Il ne faut pas oublier de construire un nouveau modèle de gouvernance des ressources publiques et de promotion du développement. Faudrait-il le rappeler, déléguer son développement à l’occident est tout simplement un désastre et la répétition a des vertus pédagogiques.
Le retour aux affaires de ce Trump iconoclaste et haut en couleurs qui, tel un cow-boy du Far West, tire sur tout ce qui bouge, est à n’en point douter une bonne nouvelle, un mal pour un bien pour tous les Africains. Son discours annonce plus qu’une révolution ; on assiste à une véritable disruption dans les relations entre les Etats-Unis et l’Afrique. Le message est clair : « Stop à l’assistanat tous azimuts et débrouillez-vous». Cette Afrique sous assistance économique depuis les aurores des indépendances a l’occasion unique de mobiliser ses dignes filles et fils pour provoquer l’électrochoc et fouetter la fierté qui doit animer tout être humain sur terre. Avec la foi, on peut soulever des montagnes dit-on.
Pour le cas spécifique du Sénégal, il faut également penser à renouveler les bonnes pratiques de Me Wade qui avait déroulé une fine stratégie de diversification des partenaires économiques avec notamment le recours aux pays du Moyen -orient et aux pays arabes.
Et puis, le Sénégal a l’obligation d’intensifier la lutte contre la corruption en plus de fermer toutes ces niches de dépenses contre-productives n’ayant aucune incidence directe sur le vécu des populations.
Sur le plan institutionnel, on constate plusieurs doublons entre certaines agences et des directions nationales stratégiques.

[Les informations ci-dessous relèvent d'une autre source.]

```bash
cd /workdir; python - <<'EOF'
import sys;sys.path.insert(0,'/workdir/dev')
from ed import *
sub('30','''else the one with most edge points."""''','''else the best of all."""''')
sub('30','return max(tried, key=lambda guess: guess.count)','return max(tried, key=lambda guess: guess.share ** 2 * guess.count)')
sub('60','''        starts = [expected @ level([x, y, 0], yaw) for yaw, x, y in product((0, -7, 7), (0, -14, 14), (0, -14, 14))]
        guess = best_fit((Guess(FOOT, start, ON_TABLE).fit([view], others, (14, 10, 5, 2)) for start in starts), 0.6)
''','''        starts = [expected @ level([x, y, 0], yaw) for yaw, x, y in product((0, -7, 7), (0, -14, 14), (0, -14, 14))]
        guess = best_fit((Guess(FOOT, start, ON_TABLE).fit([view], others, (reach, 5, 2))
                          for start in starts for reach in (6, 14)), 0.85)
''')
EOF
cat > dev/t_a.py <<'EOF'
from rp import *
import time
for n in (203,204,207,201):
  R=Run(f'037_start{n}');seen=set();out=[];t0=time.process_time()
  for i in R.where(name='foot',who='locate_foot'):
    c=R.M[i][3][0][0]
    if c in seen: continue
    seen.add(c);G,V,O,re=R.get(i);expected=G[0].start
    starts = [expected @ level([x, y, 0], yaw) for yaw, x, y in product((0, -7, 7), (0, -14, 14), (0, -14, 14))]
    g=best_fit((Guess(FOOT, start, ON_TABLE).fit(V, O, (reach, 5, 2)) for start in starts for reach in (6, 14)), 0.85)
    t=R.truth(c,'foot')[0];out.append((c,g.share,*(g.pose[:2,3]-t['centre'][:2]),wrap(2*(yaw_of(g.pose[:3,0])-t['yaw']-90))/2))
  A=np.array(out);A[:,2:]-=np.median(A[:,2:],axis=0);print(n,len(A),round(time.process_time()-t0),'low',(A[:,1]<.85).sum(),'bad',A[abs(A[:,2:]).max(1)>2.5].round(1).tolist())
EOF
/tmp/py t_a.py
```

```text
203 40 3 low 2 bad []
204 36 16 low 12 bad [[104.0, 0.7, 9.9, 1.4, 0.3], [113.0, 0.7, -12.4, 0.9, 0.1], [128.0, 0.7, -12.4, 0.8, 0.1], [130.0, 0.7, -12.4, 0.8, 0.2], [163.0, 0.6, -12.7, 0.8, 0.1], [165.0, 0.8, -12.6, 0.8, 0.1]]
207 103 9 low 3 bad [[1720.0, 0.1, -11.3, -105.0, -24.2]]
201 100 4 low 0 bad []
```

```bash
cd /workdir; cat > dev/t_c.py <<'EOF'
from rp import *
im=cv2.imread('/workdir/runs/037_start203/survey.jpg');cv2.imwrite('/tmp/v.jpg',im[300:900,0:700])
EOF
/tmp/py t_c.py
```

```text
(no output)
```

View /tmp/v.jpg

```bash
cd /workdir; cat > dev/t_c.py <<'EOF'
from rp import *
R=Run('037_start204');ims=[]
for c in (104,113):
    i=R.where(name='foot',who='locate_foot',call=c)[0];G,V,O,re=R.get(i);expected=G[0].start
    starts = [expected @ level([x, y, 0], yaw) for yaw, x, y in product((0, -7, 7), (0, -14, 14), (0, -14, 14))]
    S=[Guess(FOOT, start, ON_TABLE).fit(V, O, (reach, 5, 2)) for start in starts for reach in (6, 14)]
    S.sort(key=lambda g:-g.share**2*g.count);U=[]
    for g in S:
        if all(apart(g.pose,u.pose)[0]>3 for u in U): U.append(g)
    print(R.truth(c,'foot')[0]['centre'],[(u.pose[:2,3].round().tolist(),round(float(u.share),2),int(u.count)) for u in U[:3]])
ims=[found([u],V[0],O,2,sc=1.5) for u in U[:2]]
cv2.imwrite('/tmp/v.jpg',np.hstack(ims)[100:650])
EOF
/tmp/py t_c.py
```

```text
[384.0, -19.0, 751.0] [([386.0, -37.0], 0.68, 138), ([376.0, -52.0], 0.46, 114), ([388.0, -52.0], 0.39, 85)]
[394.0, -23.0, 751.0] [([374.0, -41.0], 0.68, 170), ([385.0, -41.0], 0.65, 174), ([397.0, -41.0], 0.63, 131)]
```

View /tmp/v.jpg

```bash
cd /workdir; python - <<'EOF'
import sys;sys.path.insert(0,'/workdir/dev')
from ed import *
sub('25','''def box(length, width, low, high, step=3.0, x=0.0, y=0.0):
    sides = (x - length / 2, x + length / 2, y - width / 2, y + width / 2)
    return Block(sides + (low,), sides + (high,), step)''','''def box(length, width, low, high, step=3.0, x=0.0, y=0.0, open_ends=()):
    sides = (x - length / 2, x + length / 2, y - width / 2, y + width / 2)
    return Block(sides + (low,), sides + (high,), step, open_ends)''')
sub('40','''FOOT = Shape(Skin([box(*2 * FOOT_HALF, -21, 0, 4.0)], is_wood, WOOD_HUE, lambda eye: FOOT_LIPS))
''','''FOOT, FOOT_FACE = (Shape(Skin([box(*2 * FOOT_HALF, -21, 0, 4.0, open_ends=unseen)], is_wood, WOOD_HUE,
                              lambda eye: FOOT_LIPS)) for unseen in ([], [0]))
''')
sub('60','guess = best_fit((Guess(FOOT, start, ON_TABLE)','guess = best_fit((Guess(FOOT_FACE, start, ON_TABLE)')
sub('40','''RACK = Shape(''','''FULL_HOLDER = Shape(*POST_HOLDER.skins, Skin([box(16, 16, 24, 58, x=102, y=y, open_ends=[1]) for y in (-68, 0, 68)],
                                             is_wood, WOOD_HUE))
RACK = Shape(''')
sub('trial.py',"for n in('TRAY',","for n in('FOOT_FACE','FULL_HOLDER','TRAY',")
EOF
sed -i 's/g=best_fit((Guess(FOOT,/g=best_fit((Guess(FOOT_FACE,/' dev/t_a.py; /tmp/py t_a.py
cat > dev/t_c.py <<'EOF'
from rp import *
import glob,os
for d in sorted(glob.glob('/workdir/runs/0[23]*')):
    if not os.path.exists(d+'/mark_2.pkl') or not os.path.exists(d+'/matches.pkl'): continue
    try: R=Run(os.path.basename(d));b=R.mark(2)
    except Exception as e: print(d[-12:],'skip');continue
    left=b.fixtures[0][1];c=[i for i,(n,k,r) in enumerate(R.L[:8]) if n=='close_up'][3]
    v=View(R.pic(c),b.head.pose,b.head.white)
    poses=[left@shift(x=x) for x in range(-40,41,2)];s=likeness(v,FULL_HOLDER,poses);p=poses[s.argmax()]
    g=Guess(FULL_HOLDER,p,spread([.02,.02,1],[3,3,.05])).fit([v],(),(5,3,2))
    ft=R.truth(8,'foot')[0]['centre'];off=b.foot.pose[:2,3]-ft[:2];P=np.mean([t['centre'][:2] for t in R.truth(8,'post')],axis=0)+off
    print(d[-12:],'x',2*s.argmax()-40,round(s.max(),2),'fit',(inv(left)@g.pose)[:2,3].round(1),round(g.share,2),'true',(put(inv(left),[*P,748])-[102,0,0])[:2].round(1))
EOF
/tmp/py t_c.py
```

Il faudrait clairement procéder à un écrémage.
Via le Leadership par l’exemple, l’administration Diomaye-Sonko est invitée à réduire drastiquement son train de vie. Des efforts appréciables ont été faits avec une réduction notable de dix postes ministériels entre le dernier gouvernement Macky Sall et le premier attelage gouvernemental de l’actuel pouvoir. On est donc passé de 35 ministères à 25. Dans ce pays où tout reste prioritaire, l’urgence est de rationaliser la dépense publique en privilégiant l’efficacité et l’efficience.
C’est connu, le Sénégal n’a pratiquement aucun problème lié à la pratique démocratique. Nos limites sont exclusivement d’ordre économique et la décision controversée de Trump met en lumière l’extrême fragilité de notre modèle de développement.